|chance| A. Wellinger part I

1K 73 9
                                    

Dla vixkaTeamwelli

Wszystko zaczęło się latem.

Upadłem na treningu.

Zwykły upadek.

Nic nadzwyczajnego.

Od razu trafiłem do jednego z naszych fizjoterapeutów, u którego staż miała jakaś studentka. Nie zwróciłem na nią szczególnej uwagi.

Dopiero, gdy zadała mi kilka pytań o uraz mojego kolana, zwróciłem uwagę na jej oczy. Były niebieskie z domieszką szarości.

Prawie idealne.

- Kiedy doszło do urazu? - zapytała przyciągając do mnie jakąś maszynę.

- Jakieś pół godziny temu - odpowiedziałem.

- Ok, czyli mamy jeszcze trochę czasu - odparłem i zza parawanu wyciągnęła jakąś butlę, była podobna do tej z gazem.

- Pomóc ci?

- Nie - zaśmiała się. - To nie jest takie ciężkie na jakie wygląda... Miałeś już kiedyś krio?

- Nie.

- Ok... Nie masz żadnych otarć na kolanie? - podłączyła butlę do maszyny, którą przy mnie zostawiła.

- Nie.

- Mhym - usiadła na krześle obok mnie. - Nie schudłeś dużo w ostatnim czasie?

- Nie.

- Jesteś przeziębiony lub masz inną chorobę wirusową przy której występuje gorączka?

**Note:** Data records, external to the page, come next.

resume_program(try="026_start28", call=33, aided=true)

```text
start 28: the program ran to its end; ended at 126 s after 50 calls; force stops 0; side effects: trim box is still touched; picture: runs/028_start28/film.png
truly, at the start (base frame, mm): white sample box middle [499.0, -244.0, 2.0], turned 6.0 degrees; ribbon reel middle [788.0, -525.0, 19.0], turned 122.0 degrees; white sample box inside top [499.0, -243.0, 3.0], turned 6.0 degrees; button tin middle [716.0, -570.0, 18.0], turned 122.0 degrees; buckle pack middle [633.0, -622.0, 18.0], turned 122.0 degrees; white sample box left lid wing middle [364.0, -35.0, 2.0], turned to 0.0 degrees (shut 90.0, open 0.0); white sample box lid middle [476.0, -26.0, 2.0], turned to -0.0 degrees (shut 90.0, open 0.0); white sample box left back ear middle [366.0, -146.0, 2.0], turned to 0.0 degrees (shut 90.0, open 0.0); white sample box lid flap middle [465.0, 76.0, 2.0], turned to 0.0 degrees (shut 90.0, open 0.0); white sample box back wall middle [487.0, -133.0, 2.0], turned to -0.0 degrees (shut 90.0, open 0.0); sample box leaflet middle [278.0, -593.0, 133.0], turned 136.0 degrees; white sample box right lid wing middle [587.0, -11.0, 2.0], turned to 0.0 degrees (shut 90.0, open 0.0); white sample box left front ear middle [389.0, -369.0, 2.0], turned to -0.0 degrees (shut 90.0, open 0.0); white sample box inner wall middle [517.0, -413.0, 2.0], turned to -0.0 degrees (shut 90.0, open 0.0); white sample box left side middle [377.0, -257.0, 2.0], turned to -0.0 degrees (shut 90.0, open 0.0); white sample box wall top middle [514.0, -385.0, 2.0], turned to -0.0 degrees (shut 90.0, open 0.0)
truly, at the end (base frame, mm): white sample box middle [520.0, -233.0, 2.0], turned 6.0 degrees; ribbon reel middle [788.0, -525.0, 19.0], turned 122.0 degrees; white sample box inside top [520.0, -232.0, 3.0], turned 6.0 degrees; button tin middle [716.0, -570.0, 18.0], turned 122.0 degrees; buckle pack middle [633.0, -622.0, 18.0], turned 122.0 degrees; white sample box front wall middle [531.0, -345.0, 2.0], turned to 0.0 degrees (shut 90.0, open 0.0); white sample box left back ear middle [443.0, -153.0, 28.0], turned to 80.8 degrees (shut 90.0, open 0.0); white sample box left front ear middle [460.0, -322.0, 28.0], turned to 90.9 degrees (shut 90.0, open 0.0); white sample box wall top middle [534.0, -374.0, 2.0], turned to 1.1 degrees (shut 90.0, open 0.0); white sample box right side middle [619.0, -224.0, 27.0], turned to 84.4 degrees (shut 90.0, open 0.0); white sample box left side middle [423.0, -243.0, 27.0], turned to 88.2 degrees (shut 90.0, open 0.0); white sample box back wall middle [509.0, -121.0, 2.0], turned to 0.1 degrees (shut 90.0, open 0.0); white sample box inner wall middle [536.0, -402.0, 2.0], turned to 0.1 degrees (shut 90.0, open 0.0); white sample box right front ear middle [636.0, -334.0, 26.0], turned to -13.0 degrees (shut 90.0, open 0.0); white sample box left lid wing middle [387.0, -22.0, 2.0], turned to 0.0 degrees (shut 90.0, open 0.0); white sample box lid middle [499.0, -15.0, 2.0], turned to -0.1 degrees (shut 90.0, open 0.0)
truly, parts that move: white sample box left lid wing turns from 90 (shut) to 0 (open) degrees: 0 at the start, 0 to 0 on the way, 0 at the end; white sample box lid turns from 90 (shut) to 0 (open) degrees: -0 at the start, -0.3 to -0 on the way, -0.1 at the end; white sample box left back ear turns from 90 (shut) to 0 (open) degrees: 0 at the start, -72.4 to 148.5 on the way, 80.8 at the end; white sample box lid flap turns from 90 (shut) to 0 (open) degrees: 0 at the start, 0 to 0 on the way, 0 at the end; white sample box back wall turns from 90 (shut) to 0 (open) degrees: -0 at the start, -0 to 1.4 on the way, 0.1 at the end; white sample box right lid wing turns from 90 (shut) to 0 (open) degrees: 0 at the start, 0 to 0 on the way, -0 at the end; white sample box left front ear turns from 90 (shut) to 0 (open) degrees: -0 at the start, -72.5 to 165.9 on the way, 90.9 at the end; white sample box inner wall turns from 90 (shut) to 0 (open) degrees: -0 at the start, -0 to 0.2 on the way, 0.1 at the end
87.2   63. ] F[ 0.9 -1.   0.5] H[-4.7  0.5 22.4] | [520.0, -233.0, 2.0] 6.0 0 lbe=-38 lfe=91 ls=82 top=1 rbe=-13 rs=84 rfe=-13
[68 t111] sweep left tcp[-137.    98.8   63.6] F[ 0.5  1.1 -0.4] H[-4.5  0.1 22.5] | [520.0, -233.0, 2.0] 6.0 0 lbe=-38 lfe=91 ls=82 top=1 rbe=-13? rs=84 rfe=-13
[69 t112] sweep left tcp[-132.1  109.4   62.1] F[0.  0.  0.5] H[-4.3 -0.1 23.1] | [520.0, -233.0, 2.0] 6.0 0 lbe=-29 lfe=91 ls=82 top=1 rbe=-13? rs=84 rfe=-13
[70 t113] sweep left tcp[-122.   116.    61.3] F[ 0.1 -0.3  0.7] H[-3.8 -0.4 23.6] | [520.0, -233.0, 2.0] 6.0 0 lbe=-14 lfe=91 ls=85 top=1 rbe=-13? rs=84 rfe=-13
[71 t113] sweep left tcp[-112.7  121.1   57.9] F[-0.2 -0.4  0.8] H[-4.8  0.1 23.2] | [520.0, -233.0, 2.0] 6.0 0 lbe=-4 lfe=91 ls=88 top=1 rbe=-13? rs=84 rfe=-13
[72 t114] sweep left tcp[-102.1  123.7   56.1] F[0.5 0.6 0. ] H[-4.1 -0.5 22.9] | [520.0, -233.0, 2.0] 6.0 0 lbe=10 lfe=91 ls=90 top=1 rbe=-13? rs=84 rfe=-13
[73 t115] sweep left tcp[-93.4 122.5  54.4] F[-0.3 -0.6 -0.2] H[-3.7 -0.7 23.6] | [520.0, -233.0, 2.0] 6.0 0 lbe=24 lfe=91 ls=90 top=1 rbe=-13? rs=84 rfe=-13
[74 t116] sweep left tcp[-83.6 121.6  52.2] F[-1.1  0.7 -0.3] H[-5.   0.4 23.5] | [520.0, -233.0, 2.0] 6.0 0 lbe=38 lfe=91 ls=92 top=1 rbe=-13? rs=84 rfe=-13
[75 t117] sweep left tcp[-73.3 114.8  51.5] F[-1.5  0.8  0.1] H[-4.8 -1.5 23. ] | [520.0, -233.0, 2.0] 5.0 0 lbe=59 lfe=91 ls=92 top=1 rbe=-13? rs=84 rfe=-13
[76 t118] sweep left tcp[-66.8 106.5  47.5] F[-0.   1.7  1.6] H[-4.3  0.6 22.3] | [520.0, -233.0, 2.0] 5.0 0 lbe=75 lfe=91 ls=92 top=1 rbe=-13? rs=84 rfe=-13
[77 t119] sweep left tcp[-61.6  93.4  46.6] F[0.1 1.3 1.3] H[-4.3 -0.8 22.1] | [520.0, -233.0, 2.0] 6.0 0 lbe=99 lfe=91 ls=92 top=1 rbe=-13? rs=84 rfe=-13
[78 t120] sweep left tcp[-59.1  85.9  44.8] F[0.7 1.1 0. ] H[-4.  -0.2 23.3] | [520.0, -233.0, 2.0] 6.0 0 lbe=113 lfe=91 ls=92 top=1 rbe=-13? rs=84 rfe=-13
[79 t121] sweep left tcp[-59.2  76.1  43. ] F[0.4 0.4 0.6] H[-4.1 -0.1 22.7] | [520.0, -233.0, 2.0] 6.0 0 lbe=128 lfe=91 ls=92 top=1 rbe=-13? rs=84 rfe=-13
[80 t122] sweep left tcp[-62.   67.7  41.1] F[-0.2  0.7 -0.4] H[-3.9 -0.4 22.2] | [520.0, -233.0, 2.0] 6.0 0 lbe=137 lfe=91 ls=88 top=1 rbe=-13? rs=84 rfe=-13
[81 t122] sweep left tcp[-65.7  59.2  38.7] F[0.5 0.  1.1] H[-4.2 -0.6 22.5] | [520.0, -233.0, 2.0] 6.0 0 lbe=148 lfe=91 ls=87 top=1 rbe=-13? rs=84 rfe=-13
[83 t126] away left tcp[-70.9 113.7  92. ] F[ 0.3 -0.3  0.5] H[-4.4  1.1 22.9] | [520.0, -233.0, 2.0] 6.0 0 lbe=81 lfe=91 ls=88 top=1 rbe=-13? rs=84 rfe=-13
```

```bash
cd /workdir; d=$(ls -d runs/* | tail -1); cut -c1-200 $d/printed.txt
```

- Nie - odparłem, a ona to zanotowała.

- Ciążę też wykluczam - zaśmiała się. Spod leżanki, na której siedziałem, wyciągnęła drewnianą skrzyneczkę. - Postaw tu nogę - powiedziała. Zrobiłem to, a ona przeciągnęła palcami po moim odsłoniętym kolanie. - Czujesz to?

- Tak.

- Ok, czyli z czuciem też wszystko ok... - odwróciła się do maszyny i wcisnęła jakiś guzik. - Podczas zabiegu na początku poczujesz duże zimno, jest to zabieg z oparami azoty, które przy dotarciu do skóry mają temperaturę około - 160° Celcjusza... Jeśli podczas zabiegu poczujesz jakikolwiek pieczenie lub dyskomfort masz mi o tym powiedzieć, wtedy przerwiemy, ok?

- Dobrze.

- Rozluźnij nogę - przesunęła drewnianą skrzyneczkę w swoją stronę, przez co moja noga nieco się wyprostowała. Wcisnęła jakiś guzik i wzięła do ręki dyszę od maszyny, z której ulatywała biała para. Trzymała dyszę w odległości jakiś 15 cm od mojej skóry i przesuwała ją po pod kątem po mojej skórze omijając miejsca, gdzie kości były tuż pod skórą. - Wszystko ok?

- Tak... Dlaczego powiedziałaś, że mamy jeszcze trochę czasu?

- Taki zabieg najlepiej wykonać do 40 minut po urazie. Jest najbardziej skuteczny - odparła. - Nie piecze?

- Nie. Jestem skoczkiem, jestem odporny na zimno - uśmiechnąłem się.

- Ok zdziwił byś się... Mało który skoczek jest odporny na krio - zaśmiała się i przesunęła duszę pod moje kolano.

- A dlaczego nie samo kolano?

- Chcesz żebym ci zrobiła odmrożenia? - zaśmiała się. - Miejsca gdzie kości są tuż pod skórą należy omijać, bo bardzo łatwo o odmrożenia. - Przesunęła kilka razy dyszą od mojego uda do piszczeli. - Dziękuję - wyłączyła sprzęt.

- Już? - zdziwiłem się.

- Minęło trzy minuty... To maksymalny czas zabiegu... Nie trzyj! - krzyknęła. - Skóra jest teraz bardzo podatna na uszkodzenia... Jeśli pojawi się coś, co cię zaniepokoi, to przyjdź... Jutro wpadnij po treningu... Skontroluję, czy wszystko jest ok.

- Dobrze... - odparłem i zdałem sobie sprawę, że nie wiem, jak dziewczyna ma na imię. - Jak się nazywasz?

- Wiktoria - wyciągnęła do mnie rękę.

- Andi - uścisnąłem jej dłoń. - Do jutra.

- Do zobaczenia, Andi - uśmiechnęła się przepięknie. Odpowiedziałem jej tym samym i wyszedłem.